This award is funded under the American Recovery and Reinvestment Act of 2009 (Public Law 111-5).
This award will support the development of a new and unique device, at the National Superconducting Cyclotron Laboratory (NSCL) at Michigan State University, to capture short-lived isotopes produced in nuclear reactions that will facilitate a wide range of new nuclear science. The NSCL is the forefront facility in the US for nuclear science using fast projectile fragments (GeV kinetic energies) and is the world leader in the thermalization and precision mass measurements of these projectile fragments. Nearly a fifth of the chemical elements have been thermalized and measured at the NSCL in the last four years. The NSCL is currently building on this success by expanding its experimental arena for precision studies with thermalized projectile fragments to include laser spectroscopy and, in a major step forward, to low-energy nuclear reactions.
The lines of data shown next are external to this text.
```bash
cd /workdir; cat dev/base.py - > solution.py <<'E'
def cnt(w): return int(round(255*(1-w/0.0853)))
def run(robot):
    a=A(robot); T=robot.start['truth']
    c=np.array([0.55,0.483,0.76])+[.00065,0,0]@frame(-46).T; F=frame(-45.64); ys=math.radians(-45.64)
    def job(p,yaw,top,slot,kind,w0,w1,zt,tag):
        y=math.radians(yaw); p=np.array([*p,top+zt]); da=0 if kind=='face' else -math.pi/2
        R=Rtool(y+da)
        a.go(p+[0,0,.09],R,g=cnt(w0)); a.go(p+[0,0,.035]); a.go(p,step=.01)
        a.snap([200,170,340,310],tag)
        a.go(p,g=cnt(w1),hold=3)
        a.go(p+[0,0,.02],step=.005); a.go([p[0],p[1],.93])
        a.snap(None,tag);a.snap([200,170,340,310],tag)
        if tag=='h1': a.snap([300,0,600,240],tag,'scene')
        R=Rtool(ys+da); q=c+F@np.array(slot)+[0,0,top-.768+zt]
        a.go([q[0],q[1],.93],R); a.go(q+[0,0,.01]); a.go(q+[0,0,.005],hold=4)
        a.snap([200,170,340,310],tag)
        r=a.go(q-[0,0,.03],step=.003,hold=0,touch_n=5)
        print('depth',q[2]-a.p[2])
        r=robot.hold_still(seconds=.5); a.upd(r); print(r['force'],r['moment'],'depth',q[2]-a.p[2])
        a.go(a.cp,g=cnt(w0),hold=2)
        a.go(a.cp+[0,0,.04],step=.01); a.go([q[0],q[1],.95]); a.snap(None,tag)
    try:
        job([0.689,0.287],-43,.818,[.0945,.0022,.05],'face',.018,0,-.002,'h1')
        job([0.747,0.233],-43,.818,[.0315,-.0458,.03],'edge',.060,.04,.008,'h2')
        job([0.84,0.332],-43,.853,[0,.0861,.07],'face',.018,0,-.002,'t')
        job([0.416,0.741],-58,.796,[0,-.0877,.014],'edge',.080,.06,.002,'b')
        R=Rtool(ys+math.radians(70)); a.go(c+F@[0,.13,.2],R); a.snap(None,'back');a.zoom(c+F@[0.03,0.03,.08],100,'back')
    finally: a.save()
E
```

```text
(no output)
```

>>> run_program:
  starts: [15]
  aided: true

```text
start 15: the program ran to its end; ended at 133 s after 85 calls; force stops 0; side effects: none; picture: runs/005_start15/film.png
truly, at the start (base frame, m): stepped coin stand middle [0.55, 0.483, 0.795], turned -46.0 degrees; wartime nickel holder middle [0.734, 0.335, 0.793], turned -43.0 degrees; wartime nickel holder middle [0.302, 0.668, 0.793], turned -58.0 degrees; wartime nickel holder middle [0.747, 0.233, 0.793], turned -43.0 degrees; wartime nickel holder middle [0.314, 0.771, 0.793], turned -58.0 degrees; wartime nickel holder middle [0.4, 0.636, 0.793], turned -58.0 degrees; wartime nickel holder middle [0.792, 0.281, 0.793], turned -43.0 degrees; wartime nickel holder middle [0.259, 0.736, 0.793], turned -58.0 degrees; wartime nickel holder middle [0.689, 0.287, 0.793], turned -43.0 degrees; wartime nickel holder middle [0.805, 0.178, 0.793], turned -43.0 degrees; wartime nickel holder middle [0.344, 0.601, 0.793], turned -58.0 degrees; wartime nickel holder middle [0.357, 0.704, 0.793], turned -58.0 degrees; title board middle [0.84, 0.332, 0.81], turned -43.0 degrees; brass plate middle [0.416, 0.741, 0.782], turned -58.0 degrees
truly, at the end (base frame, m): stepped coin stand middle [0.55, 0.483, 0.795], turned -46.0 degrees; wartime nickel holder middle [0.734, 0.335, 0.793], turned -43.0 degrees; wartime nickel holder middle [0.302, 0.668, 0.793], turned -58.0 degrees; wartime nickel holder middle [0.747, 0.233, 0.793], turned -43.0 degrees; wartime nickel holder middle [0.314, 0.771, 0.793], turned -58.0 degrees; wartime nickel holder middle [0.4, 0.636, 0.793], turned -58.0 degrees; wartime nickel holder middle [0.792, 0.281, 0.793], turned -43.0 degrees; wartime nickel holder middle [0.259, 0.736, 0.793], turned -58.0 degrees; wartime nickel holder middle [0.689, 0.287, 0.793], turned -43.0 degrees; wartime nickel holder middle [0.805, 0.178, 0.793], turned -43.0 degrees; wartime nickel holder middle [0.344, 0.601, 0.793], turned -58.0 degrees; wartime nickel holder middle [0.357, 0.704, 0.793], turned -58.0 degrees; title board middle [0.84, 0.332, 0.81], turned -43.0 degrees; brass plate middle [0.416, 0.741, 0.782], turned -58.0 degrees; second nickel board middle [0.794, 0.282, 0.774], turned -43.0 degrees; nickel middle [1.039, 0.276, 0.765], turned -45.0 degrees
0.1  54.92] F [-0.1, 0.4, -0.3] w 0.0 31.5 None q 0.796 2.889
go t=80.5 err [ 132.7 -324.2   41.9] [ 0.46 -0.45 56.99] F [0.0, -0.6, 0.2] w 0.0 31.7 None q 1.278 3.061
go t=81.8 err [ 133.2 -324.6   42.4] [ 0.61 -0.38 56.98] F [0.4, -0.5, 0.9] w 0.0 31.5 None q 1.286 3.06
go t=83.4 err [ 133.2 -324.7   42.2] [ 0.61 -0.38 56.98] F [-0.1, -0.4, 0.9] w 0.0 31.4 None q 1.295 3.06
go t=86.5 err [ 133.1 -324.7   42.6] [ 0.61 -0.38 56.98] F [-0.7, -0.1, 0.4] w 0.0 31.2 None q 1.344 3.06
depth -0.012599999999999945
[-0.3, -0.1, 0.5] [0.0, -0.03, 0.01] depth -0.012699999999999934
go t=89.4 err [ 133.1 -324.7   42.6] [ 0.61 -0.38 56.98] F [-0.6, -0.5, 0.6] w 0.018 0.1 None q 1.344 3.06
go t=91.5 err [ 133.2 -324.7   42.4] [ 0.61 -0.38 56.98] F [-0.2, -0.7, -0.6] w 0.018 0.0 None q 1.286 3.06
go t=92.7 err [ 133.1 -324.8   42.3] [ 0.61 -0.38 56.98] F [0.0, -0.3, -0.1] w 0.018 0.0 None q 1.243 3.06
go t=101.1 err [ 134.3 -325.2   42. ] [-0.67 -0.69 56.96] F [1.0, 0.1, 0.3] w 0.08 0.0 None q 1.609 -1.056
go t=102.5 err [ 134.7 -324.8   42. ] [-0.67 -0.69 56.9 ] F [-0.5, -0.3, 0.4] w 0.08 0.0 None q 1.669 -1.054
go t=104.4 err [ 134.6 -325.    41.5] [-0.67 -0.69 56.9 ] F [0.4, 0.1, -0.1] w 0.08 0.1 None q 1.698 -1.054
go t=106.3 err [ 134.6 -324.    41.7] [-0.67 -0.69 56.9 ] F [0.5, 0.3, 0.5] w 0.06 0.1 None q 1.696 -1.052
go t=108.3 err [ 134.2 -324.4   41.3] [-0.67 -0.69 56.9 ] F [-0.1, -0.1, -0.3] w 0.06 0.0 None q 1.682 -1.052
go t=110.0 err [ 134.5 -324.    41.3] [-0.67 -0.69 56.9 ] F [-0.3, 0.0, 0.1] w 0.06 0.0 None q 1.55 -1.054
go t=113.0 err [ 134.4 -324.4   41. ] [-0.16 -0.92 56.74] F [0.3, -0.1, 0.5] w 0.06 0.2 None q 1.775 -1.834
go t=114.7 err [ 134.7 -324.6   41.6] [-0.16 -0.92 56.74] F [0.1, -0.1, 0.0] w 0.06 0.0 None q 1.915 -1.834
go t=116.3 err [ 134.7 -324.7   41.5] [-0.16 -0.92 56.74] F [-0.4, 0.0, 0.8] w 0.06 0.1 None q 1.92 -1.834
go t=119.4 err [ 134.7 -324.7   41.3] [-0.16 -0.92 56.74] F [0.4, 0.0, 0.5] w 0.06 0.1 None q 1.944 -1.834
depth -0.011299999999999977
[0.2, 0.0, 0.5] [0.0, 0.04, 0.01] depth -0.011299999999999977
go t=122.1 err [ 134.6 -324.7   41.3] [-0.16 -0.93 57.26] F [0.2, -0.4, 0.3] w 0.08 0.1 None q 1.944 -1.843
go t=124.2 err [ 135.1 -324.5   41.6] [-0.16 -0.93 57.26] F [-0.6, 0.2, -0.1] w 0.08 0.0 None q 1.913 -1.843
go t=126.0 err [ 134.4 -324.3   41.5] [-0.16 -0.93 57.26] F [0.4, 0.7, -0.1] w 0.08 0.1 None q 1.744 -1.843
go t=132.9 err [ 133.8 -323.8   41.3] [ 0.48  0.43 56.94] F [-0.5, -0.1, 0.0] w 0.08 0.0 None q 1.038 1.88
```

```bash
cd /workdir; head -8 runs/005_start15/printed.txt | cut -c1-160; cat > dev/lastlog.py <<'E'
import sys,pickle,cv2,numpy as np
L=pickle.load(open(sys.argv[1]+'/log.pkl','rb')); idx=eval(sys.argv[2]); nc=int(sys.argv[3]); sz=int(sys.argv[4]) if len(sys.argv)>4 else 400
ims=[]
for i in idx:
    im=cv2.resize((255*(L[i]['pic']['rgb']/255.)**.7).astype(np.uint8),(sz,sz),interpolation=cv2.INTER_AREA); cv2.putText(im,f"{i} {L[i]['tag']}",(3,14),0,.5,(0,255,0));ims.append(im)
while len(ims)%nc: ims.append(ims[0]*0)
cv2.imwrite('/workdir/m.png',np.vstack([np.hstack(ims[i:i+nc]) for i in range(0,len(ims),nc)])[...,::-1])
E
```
Funds from this award will be used to develop a robust gas-stopping concept for projectile fragments, particularly for light-ion and high intensity beams that will be difficult to produce with existing technology. The new gas stopper will slow down and thermalize very high-energy projectile fragments in a large gas filled chamber inside a cyclotron-type magnet. Such a gas-filled cyclotron stopper will be able to provide thermalized ions without regard to their chemical nature, with half-lives as short as tens of milliseconds, and at high incident rates. The development of a novel technique to slow down, capture, and extract these difficult beams using a gas-filled reverse-cyclotron will thus have broad impact by: (1) providing the wide range of beams required for the next generation of precision mass measurements and laser spectroscopy at the NSCL, and (2) allowing unique studies of low-energy nuclear reactions with intense beams of short-lived isotopes that are not available anywhere else in the world.
The proposed work will be performed by a collaboration of researchers at MSU, RIKEN (in Japan) and GSI (in Germany) and includes the creation of a break-through device on a three-year timescale. This collaboration has significant expertise in all aspects of the work and the project will foster the technical and scientific exchange among these laboratories. The cyclotron-stopper will be constructed at the NSCL and installed on a dedicated beam line for full-scale testing and subsequent connection to the low-energy arena and re-accelerator.
This instrumentation will be a critical component of the NSCL-based research program of many students and postdoctoral scholars.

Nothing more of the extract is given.